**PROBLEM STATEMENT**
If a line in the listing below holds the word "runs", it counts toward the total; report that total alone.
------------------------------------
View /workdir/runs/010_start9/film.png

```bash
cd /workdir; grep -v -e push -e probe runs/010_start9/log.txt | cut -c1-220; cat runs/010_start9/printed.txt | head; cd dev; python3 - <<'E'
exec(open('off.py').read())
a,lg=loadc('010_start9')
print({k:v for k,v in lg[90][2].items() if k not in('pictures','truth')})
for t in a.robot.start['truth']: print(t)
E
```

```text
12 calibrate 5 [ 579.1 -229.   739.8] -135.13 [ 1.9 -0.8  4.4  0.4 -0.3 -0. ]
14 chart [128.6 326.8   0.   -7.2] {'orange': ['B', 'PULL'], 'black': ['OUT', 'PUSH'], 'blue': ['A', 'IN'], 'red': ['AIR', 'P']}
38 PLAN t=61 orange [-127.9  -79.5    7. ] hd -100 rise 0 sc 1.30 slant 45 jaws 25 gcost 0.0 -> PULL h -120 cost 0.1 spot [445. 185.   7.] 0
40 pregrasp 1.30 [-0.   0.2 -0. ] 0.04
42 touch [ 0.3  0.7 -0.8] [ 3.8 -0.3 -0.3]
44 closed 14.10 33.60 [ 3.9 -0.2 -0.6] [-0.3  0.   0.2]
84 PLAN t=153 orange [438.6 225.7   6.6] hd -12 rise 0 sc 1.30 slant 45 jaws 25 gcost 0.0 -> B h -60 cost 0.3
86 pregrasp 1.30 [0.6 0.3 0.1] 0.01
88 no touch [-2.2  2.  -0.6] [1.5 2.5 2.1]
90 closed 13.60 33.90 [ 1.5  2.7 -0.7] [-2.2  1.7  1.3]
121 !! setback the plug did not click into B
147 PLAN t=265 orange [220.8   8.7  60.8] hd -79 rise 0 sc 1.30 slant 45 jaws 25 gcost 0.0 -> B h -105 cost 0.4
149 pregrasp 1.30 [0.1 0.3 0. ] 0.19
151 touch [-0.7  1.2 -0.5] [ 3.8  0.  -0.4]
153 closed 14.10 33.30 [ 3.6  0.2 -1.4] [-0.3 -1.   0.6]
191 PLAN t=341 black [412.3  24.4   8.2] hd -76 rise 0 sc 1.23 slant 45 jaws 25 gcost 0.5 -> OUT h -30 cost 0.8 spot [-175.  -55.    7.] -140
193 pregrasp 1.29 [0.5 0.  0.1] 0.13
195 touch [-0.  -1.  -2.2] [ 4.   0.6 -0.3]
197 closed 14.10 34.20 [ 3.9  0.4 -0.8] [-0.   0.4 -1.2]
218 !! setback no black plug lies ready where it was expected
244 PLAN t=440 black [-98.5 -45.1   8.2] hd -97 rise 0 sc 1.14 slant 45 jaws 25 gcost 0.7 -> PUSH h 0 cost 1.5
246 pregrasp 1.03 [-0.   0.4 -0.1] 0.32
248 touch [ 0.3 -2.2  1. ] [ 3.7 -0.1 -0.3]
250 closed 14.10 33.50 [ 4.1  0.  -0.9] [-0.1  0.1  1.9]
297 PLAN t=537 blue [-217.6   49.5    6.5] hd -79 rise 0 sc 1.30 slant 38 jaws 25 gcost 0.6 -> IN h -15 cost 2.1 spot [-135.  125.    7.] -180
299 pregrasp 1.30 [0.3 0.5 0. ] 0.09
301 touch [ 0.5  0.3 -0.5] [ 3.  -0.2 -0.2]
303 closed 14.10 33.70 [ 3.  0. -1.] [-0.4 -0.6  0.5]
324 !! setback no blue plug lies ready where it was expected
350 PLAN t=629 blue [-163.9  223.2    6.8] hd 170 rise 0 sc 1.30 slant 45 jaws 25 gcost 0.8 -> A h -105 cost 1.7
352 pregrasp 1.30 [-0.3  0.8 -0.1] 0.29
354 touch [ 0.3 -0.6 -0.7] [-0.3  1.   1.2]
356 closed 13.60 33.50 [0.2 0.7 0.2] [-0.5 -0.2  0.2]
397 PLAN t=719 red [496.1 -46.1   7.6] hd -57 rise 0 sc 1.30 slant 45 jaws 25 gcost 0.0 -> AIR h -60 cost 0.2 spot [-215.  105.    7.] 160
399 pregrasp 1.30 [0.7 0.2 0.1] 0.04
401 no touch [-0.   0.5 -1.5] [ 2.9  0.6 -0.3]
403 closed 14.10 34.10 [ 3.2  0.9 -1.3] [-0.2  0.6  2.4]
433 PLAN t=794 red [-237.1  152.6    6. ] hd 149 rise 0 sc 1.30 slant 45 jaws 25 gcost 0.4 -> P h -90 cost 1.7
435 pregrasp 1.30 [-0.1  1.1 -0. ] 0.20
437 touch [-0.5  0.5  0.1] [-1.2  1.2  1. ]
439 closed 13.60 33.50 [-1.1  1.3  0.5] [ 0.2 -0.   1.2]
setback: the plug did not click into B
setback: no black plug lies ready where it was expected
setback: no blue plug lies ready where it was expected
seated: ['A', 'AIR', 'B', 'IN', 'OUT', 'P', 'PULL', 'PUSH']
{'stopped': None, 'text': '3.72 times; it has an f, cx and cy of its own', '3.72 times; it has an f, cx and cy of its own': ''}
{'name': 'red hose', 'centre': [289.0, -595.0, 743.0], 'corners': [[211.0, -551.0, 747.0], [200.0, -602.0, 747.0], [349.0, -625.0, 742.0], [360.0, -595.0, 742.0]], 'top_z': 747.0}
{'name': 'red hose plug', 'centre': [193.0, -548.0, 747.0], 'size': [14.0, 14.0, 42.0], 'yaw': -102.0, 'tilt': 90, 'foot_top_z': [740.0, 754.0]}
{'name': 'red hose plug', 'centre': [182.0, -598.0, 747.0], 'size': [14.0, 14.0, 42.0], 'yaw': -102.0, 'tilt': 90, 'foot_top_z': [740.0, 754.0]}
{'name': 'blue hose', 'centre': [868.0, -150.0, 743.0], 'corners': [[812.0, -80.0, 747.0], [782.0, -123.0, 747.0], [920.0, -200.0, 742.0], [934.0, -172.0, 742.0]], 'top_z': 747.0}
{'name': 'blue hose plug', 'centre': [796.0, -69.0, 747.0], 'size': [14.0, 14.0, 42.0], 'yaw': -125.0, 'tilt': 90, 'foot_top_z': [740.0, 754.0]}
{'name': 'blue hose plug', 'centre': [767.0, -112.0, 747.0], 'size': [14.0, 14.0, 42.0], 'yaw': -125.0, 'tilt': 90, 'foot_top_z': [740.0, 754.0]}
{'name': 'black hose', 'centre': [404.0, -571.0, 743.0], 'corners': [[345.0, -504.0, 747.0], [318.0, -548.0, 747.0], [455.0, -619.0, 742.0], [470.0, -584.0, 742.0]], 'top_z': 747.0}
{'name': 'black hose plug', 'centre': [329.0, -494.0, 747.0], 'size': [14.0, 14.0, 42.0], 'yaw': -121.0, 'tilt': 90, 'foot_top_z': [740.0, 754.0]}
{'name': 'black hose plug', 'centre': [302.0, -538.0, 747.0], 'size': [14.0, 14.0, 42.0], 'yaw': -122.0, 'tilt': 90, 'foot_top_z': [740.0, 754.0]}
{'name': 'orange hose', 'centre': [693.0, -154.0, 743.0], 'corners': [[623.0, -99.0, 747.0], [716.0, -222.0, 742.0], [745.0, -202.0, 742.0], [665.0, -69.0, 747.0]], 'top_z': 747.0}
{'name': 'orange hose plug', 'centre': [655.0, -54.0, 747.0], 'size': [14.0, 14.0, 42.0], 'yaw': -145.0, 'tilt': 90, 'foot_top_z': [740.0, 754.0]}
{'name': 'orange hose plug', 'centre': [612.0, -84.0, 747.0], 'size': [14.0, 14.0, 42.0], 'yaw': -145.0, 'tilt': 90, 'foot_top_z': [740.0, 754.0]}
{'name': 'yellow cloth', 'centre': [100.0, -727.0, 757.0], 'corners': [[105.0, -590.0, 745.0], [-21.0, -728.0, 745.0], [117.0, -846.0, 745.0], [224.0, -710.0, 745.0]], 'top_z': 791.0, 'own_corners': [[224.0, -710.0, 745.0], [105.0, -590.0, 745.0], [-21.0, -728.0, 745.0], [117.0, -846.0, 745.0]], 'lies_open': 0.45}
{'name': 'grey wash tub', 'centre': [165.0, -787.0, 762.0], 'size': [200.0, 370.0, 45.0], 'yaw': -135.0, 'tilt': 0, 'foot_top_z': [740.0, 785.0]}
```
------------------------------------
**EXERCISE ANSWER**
2